Britain, eh? Sometimes it’s really disappointing. You know, like when bunting is flapping in the drizzle as the yummy wife of some noxious management-consultant tries to tempt her jaded child with a red, white and blue cupcake. Or when Cameron is dismantling the NHS and our unemployed are being told that unpaid work and a sleeping-bag under a bridge is an opportunity (and frankly they should show a bit more gratitude) but the Daily Express still manages to come up with the headline: QUEEN SAVES COUNTRYSIDE.
Still, sometimes it’s really wonderful. This month, for example, I performed at Neu Reekie in Edinburgh, and then climbed Arthur’s seat the next morning in the sun to see miles of bright water and city and crag and gorse and croaking crows.
(photo by David Monniaux)
I dined in New College, Oxford, with my friend Hannah and Craig Raine, and then spent the next morning exploring sauterne-coloured colleges with blowsy gardens full of lavender and roses. I took my mother to Greenwich to see Captain Scott’s expedition biscuit, and the chapel that looks like it’s made of Wedgwood china. I sheltered from the rain in Ai Wei Wei’s Serpentine Pavilion. And my husband cooked Jamie Oliver’s Empire Chicken, a multicultural take on the Sunday roast so insanely delicious I’ve been evangelical ever since.

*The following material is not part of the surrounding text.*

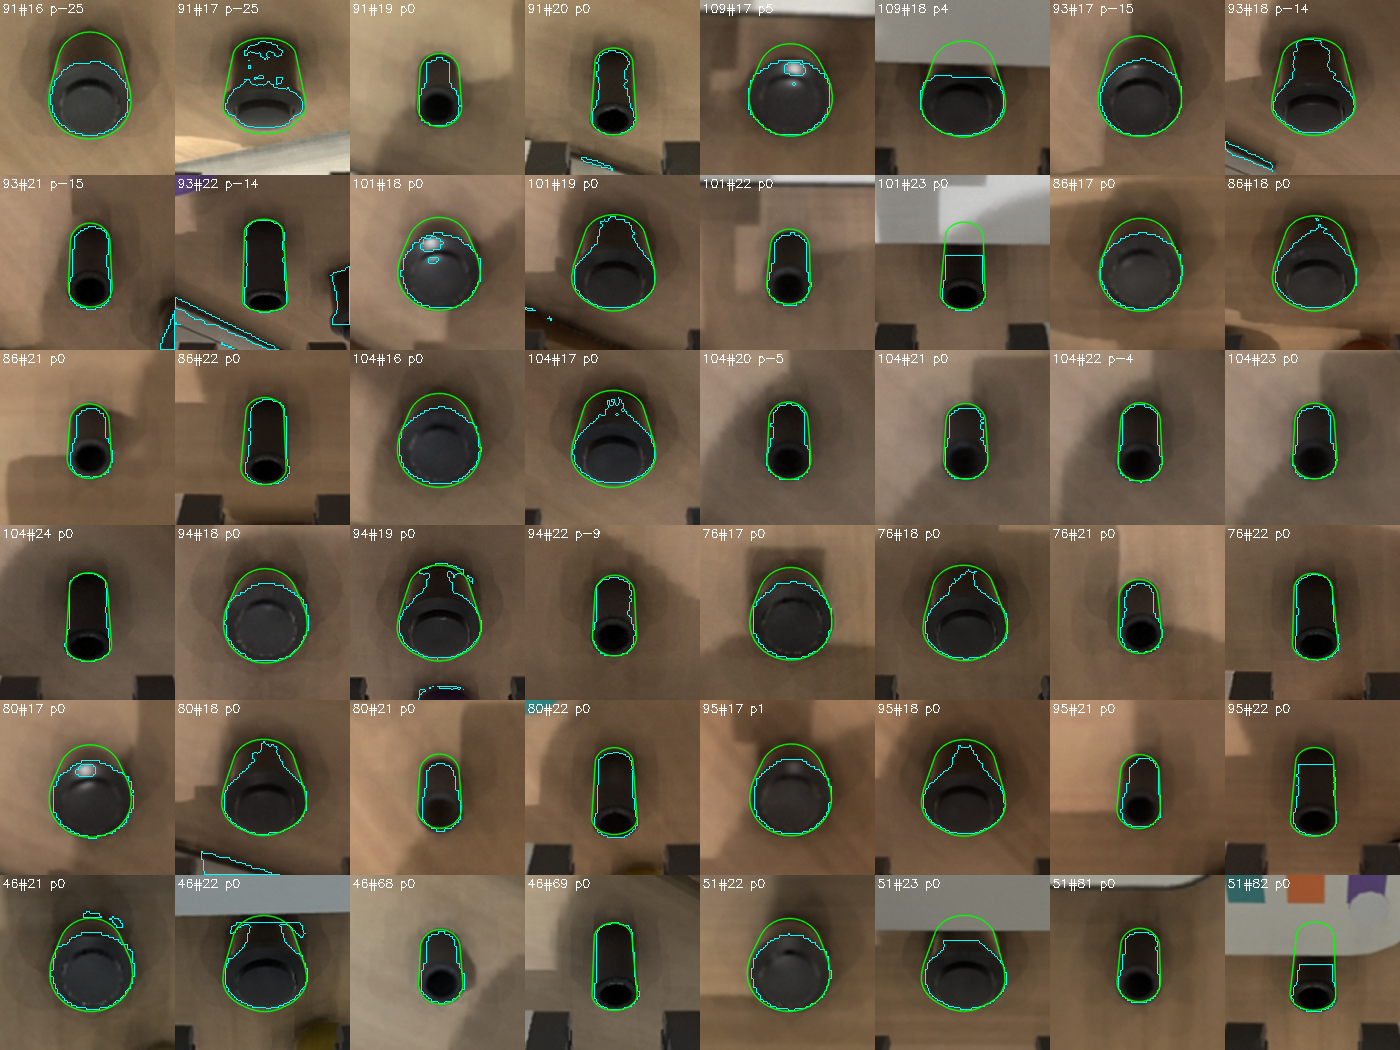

It will probably be hard to avoid think-pieces about Britishness for a couple more months with the Olympics coming. But it might be useful to ignore the tabloids and listen to what the foreign visitors really think about us. Last week I taught some Singaporean teenagers for the Poetry School and was surprised to discover that one of the most memorable discoveries they had made in England was the tuna sandwich. When I asked what images they’d take away with them, a girl told me it was ‘a homeless man keeping warm with a lighter’, which is a fairly stunning indictment of London in June on every level. They wrote (brilliant) odes to, amongst other things, umbrellas and Primark.
Anyway, despite my mixed emotions about our current lather of nationalism, there are some aspects of the British summer I’m really looking forward to: boules in Ramsgate, Rufus Wainwright at Latitude, wild swimming at Wilderness, raspberries coming into season… I’ve got a ticket for the basketball, and I’ve already mentioned how excited I am about the Poetry Parnassus – I hope to see some of you there. I’ll be blogging about it and will have a poem in the Rain of Poems, and be performing on Thursday night at an event called New World Order.